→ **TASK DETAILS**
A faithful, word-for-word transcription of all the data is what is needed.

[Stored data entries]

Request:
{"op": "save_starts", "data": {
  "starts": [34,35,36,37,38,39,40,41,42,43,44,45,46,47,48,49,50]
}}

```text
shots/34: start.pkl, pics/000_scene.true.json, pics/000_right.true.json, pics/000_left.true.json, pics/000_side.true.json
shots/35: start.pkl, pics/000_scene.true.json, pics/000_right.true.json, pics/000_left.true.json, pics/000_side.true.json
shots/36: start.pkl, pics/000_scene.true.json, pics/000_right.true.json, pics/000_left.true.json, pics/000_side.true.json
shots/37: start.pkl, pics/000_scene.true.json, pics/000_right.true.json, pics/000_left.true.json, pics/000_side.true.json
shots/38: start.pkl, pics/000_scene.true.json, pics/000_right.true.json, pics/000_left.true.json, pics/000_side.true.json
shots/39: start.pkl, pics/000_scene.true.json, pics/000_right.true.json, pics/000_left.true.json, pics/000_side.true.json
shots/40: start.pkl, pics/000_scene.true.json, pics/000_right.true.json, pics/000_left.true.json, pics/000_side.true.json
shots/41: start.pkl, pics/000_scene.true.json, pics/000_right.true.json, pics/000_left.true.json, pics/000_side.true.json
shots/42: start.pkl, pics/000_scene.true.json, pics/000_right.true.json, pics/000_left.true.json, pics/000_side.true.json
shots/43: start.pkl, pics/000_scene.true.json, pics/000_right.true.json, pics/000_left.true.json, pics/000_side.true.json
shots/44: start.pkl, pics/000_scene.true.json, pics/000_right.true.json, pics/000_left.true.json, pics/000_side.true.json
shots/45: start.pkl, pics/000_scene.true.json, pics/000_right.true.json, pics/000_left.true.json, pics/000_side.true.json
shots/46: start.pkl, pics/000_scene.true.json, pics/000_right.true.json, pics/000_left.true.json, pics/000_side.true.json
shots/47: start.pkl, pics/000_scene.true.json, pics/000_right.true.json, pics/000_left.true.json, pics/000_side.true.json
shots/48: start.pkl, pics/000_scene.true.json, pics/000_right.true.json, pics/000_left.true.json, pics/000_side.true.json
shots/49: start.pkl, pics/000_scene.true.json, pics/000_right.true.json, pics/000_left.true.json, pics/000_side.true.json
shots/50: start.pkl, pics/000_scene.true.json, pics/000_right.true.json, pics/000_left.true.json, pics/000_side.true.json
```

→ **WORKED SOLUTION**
Request:
{"op": "save_starts", "data": {
  "starts": [34,35,36,37,38,39,40,41,42,43,44,45,46,47,48,49,50]
}}

```text
shots/34: start.pkl, pics/000_scene.true.json, pics/000_right.true.json, pics/000_left.true.json, pics/000_side.true.json
shots/35: start.pkl, pics/000_scene.true.json, pics/000_right.true.json, pics/000_left.true.json, pics/000_side.true.json
shots/36: start.pkl, pics/000_scene.true.json, pics/000_right.true.json, pics/000_left.true.json, pics/000_side.true.json
shots/37: start.pkl, pics/000_scene.true.json, pics/000_right.true.json, pics/000_left.true.json, pics/000_side.true.json
shots/38: start.pkl, pics/000_scene.true.json, pics/000_right.true.json, pics/000_left.true.json, pics/000_side.true.json
shots/39: start.pkl, pics/000_scene.true.json, pics/000_right.true.json, pics/000_left.true.json, pics/000_side.true.json
shots/40: start.pkl, pics/000_scene.true.json, pics/000_right.true.json, pics/000_left.true.json, pics/000_side.true.json
shots/41: start.pkl, pics/000_scene.true.json, pics/000_right.true.json, pics/000_left.true.json, pics/000_side.true.json
shots/42: start.pkl, pics/000_scene.true.json, pics/000_right.true.json, pics/000_left.true.json, pics/000_side.true.json
shots/43: start.pkl, pics/000_scene.true.json, pics/000_right.true.json, pics/000_left.true.json, pics/000_side.true.json
shots/44: start.pkl, pics/000_scene.true.json, pics/000_right.true.json, pics/000_left.true.json, pics/000_side.true.json
shots/45: start.pkl, pics/000_scene.true.json, pics/000_right.true.json, pics/000_left.true.json, pics/000_side.true.json
shots/46: start.pkl, pics/000_scene.true.json, pics/000_right.true.json, pics/000_left.true.json, pics/000_side.true.json
shots/47: start.pkl, pics/000_scene.true.json, pics/000_right.true.json, pics/000_left.true.json, pics/000_side.true.json
shots/48: start.pkl, pics/000_scene.true.json, pics/000_right.true.json, pics/000_left.true.json, pics/000_side.true.json
shots/49: start.pkl, pics/000_scene.true.json, pics/000_right.true.json, pics/000_left.true.json, pics/000_side.true.json
shots/50: start.pkl, pics/000_scene.true.json, pics/000_right.true.json, pics/000_left.true.json, pics/000_side.true.json
```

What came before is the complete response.